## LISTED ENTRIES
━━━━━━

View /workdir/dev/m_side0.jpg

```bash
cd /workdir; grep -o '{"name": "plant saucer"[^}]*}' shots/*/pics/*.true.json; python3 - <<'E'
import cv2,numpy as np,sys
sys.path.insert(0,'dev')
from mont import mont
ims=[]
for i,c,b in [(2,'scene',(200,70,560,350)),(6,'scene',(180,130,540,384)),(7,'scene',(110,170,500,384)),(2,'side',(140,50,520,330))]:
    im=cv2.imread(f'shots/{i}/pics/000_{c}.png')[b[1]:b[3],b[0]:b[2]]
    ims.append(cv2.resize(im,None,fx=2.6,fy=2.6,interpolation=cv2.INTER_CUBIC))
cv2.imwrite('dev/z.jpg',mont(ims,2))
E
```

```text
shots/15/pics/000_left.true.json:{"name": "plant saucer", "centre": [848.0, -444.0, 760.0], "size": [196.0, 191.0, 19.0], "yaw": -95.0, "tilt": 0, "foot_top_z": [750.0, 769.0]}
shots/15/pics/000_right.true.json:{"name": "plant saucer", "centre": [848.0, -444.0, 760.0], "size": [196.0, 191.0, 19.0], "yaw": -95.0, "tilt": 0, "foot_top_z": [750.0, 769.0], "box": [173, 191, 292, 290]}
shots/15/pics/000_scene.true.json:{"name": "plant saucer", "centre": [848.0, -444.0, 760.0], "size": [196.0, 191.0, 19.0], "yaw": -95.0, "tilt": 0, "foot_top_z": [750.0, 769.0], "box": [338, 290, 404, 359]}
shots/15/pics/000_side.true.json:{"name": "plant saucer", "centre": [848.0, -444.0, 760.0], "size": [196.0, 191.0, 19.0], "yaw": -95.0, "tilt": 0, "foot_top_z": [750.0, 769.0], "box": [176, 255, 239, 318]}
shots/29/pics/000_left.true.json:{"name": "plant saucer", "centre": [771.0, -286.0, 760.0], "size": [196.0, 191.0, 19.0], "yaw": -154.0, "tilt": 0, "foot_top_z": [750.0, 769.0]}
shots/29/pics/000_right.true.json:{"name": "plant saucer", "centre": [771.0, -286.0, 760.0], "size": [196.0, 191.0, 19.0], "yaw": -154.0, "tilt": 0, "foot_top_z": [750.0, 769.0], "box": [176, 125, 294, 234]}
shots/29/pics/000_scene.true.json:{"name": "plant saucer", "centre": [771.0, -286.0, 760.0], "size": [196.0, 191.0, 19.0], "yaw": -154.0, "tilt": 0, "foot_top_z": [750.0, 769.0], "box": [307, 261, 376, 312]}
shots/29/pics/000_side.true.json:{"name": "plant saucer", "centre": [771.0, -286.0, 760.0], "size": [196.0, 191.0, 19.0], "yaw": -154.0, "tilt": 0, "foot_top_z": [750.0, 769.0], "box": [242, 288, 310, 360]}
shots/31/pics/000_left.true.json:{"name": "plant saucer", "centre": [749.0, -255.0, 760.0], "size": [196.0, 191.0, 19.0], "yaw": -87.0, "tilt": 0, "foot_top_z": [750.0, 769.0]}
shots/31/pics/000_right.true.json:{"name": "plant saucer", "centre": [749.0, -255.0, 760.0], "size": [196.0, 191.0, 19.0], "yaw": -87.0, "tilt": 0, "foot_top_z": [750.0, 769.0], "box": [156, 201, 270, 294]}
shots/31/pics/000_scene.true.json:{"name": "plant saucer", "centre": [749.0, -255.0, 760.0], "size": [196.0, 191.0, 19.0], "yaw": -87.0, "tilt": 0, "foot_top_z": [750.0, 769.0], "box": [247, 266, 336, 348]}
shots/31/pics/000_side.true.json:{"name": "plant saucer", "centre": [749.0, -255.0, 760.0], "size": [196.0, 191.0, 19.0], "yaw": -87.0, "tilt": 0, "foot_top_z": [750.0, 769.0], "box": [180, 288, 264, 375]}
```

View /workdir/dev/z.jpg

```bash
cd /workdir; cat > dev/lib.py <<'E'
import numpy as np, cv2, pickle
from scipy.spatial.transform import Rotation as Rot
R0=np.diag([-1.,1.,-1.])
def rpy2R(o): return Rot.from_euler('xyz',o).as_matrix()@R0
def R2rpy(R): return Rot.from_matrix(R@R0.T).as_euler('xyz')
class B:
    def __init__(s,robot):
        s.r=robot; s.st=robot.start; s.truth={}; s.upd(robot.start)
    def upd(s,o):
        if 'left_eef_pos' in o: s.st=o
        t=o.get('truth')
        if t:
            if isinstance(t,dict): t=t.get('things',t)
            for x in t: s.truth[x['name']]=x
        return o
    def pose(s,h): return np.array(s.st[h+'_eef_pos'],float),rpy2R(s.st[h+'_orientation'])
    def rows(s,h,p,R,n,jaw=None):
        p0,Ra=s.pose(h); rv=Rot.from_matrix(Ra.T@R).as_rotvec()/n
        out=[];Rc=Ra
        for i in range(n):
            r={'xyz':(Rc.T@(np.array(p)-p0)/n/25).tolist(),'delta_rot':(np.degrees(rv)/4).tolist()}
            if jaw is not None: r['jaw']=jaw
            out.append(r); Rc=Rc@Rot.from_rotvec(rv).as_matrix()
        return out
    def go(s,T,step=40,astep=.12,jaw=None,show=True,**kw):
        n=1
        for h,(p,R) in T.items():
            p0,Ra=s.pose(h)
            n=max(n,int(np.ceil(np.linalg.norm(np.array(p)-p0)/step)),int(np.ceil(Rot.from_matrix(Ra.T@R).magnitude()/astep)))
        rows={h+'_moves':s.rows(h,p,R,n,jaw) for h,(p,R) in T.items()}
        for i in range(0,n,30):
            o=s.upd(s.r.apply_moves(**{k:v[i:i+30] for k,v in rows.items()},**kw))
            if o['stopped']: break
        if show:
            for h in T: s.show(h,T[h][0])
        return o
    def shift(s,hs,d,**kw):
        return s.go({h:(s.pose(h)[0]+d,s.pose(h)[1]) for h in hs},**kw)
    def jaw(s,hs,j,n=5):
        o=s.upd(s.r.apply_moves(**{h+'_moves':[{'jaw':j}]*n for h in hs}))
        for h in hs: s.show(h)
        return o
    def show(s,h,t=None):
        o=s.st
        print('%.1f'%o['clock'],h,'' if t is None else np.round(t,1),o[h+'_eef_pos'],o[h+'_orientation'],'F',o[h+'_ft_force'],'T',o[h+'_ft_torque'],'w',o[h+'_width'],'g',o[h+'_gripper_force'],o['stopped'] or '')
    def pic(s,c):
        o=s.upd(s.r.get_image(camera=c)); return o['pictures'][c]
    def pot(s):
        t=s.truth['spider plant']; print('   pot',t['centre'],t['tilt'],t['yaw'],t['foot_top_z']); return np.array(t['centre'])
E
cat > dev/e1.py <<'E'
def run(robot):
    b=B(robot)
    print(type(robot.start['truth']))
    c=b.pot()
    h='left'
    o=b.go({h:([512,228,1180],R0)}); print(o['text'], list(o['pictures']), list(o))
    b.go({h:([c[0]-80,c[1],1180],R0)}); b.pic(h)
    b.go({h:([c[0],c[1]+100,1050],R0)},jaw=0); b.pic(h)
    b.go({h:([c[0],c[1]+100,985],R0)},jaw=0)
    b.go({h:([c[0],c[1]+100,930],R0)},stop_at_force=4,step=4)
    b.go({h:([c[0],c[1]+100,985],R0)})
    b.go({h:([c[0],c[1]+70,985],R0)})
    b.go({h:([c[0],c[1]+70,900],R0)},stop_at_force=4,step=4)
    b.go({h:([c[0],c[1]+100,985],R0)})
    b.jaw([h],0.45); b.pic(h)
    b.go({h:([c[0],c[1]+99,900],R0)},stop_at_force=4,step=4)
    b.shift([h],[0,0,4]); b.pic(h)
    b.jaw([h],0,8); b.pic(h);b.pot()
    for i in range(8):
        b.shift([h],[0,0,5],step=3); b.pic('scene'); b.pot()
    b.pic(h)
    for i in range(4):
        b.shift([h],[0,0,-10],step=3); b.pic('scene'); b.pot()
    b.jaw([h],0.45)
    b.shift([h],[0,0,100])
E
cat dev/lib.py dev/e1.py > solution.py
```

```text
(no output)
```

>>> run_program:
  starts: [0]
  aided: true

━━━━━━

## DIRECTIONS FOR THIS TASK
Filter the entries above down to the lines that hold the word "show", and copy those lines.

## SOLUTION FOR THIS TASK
    def go(s,T,step=40,astep=.12,jaw=None,show=True,**kw):
        if show:
            for h in T: s.show(h,T[h][0])
        for h in hs: s.show(h)
    def show(s,h,t=None):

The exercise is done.